Mundo J, Peris P, Monegal A, Navasa M, Cervera R, Guañiabens N
Service of Rheumatology, Hospital Clinic, IDIBAPS, University of Barcelona, Barcelona, Spain.
Lupus. 2006;15(5):304-7. doi: 10.1191/0961203306lu2301cr.

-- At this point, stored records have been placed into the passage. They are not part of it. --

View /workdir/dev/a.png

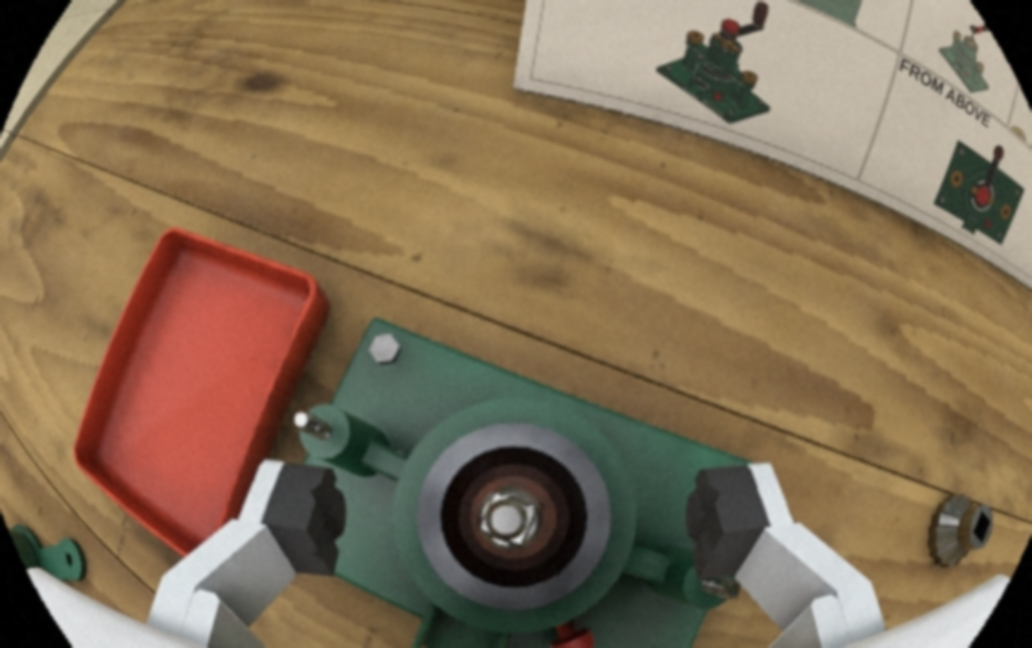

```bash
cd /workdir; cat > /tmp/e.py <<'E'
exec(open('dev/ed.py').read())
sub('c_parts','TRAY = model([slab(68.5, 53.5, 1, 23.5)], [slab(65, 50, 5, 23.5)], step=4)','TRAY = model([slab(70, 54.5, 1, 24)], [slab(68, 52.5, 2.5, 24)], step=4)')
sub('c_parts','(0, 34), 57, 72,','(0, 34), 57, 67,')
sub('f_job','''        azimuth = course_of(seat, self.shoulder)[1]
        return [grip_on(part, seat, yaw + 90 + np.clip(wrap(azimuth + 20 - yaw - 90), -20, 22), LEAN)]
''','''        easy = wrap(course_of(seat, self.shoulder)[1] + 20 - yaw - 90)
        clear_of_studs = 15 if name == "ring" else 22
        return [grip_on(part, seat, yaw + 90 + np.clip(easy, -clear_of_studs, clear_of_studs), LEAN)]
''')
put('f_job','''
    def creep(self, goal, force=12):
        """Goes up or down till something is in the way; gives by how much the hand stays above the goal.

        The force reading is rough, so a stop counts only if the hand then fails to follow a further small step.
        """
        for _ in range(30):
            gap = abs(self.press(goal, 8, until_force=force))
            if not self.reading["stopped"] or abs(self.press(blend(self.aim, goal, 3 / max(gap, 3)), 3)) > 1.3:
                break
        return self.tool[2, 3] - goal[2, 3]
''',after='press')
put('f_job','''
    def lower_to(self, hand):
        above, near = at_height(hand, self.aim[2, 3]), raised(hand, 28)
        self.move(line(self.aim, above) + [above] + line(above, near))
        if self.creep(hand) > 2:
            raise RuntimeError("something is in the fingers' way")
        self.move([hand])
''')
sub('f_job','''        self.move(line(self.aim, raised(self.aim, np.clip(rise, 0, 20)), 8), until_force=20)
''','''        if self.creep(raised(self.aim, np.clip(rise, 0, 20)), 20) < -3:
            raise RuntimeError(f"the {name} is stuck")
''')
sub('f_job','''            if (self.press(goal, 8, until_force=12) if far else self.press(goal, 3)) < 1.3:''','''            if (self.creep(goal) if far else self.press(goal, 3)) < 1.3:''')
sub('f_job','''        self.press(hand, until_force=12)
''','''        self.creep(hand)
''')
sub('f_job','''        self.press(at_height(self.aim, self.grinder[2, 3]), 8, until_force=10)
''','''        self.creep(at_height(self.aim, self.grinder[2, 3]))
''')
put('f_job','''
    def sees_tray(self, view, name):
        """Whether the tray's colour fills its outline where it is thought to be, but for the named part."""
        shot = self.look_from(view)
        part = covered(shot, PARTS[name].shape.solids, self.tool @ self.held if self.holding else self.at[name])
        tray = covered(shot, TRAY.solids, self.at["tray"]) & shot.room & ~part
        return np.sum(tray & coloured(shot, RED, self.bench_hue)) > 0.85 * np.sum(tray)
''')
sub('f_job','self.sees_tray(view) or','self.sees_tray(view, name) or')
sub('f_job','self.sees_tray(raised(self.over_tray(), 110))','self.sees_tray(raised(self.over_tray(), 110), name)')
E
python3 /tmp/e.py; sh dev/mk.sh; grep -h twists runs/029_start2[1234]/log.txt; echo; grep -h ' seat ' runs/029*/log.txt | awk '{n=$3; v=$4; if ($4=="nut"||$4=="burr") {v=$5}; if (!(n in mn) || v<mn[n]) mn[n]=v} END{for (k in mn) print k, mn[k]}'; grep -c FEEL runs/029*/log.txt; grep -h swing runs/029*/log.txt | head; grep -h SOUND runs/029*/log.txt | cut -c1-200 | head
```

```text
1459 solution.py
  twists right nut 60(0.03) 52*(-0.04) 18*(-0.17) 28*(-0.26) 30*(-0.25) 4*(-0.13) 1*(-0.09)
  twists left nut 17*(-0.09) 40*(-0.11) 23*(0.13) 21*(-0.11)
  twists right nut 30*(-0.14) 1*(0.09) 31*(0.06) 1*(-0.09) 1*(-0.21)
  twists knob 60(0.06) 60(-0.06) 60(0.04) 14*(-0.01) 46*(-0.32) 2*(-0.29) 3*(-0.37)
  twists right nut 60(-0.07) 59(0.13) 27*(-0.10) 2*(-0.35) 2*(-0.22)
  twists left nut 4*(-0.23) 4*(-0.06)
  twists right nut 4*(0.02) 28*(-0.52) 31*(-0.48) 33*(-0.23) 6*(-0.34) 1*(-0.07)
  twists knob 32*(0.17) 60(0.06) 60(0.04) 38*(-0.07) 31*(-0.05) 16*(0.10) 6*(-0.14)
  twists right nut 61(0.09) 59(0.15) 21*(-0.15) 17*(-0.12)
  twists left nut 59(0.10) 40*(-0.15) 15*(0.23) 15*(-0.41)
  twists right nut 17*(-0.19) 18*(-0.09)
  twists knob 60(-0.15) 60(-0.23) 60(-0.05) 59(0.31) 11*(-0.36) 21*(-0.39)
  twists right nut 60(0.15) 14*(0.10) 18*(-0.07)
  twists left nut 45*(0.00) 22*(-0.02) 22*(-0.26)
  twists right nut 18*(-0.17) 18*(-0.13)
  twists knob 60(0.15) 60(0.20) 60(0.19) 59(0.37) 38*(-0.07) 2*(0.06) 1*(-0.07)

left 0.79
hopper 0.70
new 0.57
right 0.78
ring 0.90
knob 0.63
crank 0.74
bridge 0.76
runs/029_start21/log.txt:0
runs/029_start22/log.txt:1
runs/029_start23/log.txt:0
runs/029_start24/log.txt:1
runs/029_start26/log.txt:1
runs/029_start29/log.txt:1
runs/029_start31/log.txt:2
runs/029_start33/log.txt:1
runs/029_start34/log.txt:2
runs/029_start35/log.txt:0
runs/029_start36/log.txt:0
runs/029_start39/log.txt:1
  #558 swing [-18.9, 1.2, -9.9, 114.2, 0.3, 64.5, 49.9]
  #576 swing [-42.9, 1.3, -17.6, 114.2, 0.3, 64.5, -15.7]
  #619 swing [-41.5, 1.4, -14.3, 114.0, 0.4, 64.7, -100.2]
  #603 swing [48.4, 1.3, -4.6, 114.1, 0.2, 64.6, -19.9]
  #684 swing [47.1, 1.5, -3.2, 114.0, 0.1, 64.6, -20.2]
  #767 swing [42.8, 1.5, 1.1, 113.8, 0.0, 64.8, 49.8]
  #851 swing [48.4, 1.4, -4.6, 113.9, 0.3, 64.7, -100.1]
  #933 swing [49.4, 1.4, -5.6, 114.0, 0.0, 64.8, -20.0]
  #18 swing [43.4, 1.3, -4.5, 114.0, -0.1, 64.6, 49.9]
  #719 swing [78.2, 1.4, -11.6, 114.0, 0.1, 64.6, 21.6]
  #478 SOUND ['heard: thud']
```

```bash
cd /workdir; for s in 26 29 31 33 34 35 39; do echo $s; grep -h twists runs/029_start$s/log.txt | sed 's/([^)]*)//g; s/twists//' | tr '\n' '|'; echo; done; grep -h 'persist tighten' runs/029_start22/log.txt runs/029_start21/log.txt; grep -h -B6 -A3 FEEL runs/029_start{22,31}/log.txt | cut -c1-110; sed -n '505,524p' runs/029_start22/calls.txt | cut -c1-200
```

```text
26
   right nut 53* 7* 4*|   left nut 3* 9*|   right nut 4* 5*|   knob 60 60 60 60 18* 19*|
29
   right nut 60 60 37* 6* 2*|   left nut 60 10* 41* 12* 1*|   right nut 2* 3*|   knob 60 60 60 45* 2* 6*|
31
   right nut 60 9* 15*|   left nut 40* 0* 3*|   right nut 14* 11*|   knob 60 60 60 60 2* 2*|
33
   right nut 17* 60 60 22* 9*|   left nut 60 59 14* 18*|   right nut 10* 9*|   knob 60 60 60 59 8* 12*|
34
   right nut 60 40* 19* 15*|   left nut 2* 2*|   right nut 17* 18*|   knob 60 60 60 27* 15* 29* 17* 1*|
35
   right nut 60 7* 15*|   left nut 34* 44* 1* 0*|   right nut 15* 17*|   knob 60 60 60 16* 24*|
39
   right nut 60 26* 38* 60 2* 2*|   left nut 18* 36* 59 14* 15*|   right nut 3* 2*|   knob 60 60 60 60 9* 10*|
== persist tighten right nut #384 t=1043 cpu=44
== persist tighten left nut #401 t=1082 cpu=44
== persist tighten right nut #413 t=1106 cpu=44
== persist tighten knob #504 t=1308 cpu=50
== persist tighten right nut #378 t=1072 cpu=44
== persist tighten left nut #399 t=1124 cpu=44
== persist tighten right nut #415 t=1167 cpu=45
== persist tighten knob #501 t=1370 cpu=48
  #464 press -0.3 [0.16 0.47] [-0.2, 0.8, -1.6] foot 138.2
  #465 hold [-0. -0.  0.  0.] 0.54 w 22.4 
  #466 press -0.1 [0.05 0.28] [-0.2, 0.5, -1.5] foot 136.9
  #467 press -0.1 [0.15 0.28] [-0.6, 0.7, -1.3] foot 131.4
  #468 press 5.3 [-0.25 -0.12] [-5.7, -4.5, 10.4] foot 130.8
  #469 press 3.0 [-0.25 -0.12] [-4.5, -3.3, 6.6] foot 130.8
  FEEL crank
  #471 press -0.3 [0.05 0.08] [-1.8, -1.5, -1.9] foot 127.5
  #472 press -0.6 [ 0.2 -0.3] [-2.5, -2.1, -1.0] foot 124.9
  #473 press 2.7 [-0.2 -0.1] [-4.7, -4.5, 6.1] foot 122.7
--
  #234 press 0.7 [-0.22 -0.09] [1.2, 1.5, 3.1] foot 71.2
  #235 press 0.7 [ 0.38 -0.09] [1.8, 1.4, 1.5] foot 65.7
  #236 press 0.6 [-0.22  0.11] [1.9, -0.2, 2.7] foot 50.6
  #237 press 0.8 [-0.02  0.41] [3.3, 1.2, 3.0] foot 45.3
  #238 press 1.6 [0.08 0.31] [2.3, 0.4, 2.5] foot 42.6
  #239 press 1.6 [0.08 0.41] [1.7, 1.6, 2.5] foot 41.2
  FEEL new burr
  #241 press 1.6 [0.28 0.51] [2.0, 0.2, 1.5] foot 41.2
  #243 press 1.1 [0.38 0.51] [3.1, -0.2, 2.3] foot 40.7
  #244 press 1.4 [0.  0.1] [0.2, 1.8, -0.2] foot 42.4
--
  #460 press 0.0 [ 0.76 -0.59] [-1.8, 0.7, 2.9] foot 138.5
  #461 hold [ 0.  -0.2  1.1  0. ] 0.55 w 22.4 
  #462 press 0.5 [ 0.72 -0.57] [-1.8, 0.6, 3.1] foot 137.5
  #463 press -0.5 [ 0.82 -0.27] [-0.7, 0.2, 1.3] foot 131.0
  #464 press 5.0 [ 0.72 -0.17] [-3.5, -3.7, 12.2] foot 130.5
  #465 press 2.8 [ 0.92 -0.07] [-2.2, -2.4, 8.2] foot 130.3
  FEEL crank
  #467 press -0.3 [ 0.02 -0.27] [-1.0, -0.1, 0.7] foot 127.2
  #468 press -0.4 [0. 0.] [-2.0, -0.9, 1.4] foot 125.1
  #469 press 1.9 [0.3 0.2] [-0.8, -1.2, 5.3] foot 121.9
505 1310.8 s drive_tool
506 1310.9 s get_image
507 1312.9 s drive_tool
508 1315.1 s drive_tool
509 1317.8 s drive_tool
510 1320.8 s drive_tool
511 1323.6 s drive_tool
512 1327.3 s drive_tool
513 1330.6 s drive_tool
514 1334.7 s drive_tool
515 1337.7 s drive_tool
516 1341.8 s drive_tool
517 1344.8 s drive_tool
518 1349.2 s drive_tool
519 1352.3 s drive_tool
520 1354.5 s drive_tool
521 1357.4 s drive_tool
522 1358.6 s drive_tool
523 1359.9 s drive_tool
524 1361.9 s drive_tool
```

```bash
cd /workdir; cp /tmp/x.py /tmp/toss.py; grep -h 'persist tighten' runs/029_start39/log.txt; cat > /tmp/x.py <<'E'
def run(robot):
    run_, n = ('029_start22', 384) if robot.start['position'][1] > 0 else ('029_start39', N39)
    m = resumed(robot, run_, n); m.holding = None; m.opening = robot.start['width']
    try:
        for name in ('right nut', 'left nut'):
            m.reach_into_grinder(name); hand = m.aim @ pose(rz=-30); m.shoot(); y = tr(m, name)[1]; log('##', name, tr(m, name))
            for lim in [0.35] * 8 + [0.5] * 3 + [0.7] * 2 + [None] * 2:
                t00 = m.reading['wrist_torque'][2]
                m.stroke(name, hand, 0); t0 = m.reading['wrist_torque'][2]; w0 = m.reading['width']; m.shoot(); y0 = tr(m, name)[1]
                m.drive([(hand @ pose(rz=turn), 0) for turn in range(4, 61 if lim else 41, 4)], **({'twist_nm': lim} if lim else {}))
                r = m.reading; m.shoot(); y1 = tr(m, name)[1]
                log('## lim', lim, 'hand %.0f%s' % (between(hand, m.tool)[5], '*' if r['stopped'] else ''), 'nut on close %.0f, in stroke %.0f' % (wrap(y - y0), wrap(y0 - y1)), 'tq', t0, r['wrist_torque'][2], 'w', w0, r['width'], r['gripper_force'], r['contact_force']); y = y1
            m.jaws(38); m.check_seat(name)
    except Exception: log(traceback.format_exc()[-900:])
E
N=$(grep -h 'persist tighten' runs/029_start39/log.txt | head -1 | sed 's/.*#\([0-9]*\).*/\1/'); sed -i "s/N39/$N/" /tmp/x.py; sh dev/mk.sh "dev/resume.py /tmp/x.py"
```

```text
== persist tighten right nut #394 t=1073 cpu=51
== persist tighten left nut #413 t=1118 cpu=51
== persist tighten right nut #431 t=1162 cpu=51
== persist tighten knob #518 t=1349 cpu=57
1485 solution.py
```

We describe the case of a 31-year-old man who presented with an antiphospholipid syndrome (APS), which manifested as multifocal avascular necrosis (AVN) one year after orthotopic liver transplantation. The patient developed multiple AVN affecting hips, left knee, humerus and tarsal bones just after withdrawal of corticosteroid therapy. Three years later when lupus anticoagulant was detected, he began anticoagulant treatment and no further AVN episodes were observed. It is important to be aware of this clinical manifestation of APS, especially in these cases where it can be easily overlooked because of corticosteroid therapy.
我们描述了一名31岁男性的病例,该患者患有抗磷脂综合征(APS),在原位肝移植一年后表现为多灶性无血管性坏死(AVN)。患者在停用皮质类固醇治疗后不久就出现了影响髋部、左膝、肱骨和跗骨的多处AVN。三年后检测到狼疮抗凝物时,他开始接受抗凝治疗,此后未再观察到AVN发作。认识到APS的这种临床表现很重要,尤其是在因皮质类固醇治疗而容易被忽视的情况下。